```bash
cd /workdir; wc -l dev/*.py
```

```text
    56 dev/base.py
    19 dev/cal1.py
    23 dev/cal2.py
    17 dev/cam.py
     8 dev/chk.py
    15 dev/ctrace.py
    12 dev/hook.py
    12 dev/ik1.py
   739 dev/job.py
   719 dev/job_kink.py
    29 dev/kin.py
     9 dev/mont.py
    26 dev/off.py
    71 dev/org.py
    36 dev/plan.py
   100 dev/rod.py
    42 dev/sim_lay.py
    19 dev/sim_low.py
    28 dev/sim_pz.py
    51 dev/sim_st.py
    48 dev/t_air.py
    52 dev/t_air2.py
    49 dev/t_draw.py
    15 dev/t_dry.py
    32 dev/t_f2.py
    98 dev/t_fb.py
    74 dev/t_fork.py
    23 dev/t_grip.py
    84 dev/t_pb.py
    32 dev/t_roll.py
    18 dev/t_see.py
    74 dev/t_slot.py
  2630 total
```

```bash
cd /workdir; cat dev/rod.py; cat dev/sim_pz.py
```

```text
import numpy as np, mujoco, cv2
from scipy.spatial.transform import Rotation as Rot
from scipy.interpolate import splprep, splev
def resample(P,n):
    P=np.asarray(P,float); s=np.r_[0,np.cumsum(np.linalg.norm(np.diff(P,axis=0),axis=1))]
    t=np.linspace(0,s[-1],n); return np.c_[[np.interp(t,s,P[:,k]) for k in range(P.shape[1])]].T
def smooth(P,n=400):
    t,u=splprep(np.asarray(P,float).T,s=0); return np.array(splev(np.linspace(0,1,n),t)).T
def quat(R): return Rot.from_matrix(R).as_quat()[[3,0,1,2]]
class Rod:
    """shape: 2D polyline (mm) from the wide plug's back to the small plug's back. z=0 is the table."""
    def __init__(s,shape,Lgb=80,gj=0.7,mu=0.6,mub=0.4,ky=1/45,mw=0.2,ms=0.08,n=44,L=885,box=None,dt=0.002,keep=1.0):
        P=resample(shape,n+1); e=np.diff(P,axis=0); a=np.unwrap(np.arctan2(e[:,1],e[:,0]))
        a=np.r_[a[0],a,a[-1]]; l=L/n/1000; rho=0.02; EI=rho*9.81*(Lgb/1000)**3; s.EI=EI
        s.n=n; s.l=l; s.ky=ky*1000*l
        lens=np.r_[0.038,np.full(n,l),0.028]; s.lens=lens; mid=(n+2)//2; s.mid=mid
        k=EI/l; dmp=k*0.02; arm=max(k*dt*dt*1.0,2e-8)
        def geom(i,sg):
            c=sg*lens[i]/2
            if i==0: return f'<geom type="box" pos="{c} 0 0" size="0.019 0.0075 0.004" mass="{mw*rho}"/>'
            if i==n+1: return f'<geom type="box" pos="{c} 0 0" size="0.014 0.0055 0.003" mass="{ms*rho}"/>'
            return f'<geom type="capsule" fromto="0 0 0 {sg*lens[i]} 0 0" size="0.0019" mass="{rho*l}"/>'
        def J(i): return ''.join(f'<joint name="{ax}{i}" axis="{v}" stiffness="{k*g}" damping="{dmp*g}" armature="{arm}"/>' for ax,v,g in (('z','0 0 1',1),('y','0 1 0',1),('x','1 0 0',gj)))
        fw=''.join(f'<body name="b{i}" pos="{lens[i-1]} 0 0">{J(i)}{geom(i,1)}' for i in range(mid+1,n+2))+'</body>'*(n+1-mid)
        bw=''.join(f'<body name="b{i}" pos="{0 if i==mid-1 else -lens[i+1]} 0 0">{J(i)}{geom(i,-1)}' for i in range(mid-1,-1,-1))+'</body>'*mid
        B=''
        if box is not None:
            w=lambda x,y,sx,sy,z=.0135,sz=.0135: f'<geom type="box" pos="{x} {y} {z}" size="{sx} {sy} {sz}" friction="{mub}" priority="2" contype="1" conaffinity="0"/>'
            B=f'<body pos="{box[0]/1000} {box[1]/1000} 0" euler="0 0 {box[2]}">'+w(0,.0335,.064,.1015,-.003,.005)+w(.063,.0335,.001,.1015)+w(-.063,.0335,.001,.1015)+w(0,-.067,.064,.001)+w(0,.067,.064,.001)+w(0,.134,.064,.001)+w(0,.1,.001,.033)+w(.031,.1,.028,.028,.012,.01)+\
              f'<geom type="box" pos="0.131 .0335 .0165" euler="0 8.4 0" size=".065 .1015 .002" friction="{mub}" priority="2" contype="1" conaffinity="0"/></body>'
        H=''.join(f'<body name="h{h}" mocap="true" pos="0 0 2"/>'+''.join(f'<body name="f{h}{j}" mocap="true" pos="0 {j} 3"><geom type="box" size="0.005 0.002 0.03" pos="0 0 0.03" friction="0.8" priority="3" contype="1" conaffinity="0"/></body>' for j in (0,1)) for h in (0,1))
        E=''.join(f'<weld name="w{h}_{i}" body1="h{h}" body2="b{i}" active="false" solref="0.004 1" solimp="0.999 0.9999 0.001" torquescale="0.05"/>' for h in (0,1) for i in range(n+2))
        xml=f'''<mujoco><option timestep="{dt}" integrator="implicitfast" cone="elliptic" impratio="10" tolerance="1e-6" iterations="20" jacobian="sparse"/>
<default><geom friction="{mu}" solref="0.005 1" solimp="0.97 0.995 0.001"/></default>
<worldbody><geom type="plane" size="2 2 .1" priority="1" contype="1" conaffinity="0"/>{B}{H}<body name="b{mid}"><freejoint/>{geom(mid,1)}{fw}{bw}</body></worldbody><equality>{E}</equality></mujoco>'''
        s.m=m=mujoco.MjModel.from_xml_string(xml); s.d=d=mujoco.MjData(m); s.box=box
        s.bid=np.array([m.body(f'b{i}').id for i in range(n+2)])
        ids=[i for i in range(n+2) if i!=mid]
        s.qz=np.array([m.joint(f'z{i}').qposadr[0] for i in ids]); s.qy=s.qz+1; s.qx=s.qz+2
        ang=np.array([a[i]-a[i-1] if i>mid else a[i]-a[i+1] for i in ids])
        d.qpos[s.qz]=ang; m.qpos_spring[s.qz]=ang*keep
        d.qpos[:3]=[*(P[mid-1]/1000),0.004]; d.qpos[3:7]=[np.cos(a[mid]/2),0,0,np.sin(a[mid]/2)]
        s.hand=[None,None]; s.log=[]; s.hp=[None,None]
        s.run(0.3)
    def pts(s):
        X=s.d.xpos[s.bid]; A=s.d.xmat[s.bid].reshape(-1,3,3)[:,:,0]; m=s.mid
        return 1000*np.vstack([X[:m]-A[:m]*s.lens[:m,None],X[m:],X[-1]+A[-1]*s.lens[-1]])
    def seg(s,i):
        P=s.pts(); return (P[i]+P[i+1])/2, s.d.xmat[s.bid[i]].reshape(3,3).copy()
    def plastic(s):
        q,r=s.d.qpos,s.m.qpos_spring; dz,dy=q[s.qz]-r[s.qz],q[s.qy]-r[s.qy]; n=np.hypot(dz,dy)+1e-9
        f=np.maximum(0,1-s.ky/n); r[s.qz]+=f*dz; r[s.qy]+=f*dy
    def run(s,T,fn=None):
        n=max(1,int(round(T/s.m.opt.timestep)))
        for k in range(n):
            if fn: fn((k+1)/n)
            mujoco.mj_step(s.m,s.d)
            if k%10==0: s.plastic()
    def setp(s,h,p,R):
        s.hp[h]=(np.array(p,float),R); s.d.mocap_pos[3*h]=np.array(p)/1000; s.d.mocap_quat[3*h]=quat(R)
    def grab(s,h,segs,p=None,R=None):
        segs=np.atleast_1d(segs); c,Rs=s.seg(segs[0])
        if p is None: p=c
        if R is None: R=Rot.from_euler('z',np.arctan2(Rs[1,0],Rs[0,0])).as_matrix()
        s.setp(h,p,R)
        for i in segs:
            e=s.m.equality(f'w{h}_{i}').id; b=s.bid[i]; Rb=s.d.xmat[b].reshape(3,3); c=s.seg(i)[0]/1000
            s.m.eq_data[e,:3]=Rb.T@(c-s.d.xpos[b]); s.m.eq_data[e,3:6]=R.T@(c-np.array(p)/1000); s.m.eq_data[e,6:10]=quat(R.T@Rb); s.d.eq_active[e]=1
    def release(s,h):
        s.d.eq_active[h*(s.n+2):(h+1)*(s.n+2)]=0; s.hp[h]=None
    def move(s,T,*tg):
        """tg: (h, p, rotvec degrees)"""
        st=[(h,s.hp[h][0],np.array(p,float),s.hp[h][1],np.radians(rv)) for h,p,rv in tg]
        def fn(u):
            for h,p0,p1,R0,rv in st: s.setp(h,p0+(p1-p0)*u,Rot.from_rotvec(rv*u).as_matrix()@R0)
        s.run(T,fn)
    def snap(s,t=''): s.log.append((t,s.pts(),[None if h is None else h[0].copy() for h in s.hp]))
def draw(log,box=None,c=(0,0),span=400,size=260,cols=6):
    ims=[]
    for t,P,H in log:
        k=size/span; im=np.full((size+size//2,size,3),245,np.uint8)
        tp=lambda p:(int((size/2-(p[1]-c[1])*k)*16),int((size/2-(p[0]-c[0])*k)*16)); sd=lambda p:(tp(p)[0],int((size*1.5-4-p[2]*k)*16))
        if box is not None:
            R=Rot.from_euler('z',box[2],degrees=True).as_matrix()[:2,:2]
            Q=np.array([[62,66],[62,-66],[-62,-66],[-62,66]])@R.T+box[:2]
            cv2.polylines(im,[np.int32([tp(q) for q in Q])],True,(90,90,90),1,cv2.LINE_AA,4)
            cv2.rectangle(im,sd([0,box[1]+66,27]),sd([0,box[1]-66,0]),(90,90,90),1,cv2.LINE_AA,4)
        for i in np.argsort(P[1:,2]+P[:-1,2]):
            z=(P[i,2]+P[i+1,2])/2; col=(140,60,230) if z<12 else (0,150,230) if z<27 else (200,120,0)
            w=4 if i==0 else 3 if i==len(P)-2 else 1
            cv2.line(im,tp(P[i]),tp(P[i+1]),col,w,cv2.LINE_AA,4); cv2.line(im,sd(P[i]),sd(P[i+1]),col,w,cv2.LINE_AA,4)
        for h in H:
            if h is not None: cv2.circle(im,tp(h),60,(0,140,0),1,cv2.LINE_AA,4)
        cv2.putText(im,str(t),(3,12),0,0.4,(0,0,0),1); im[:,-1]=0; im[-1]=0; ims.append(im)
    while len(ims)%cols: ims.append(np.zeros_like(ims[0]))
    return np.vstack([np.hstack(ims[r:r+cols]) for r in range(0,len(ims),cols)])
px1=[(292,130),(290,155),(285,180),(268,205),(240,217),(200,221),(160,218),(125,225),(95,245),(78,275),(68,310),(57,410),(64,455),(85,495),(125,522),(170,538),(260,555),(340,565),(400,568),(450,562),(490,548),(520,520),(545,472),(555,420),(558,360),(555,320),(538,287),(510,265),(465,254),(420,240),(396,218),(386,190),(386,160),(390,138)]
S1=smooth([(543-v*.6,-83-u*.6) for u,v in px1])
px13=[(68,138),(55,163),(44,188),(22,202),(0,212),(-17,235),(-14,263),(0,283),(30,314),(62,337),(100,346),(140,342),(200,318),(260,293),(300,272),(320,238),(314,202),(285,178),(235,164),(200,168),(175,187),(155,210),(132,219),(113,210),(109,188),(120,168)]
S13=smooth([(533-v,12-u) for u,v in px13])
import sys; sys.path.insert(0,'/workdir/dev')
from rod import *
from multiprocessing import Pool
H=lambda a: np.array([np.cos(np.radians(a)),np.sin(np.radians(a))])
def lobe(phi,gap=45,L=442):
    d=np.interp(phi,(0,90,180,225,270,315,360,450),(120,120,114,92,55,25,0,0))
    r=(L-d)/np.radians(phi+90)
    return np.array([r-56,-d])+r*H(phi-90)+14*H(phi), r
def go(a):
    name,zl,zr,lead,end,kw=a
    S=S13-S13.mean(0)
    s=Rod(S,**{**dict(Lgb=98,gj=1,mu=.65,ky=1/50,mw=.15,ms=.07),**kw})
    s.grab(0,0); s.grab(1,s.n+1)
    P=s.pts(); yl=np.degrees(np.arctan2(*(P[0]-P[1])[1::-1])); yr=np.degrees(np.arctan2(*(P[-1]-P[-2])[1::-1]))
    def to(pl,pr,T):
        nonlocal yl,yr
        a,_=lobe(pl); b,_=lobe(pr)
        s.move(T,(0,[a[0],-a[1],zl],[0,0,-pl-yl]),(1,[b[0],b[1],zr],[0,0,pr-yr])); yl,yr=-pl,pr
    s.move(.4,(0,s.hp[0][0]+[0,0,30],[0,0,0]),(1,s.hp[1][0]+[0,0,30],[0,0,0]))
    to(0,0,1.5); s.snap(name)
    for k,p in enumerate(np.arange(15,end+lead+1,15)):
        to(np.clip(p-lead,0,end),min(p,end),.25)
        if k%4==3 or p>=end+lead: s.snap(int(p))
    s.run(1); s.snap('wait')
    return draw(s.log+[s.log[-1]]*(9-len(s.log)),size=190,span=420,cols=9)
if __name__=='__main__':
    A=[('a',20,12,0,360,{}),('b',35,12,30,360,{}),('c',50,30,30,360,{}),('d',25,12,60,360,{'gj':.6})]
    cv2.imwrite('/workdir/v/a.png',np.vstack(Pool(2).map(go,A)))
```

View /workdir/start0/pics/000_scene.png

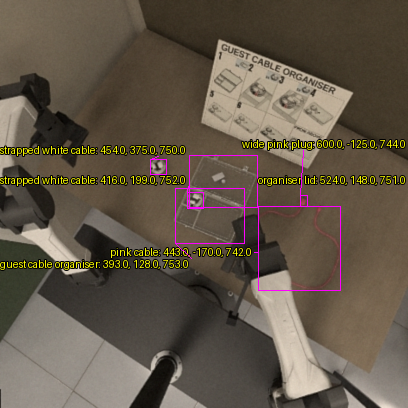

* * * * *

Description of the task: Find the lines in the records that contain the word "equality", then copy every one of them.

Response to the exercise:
<worldbody><geom type="plane" size="2 2 .1" priority="1" contype="1" conaffinity="0"/>{B}{H}<body name="b{mid}"><freejoint/>{geom(mid,1)}{fw}{bw}</body></worldbody><equality>{E}</equality></mujoco>'''
            e=s.m.equality(f'w{h}_{i}').id; b=s.bid[i]; Rb=s.d.xmat[b].reshape(3,3); c=s.seg(i)[0]/1000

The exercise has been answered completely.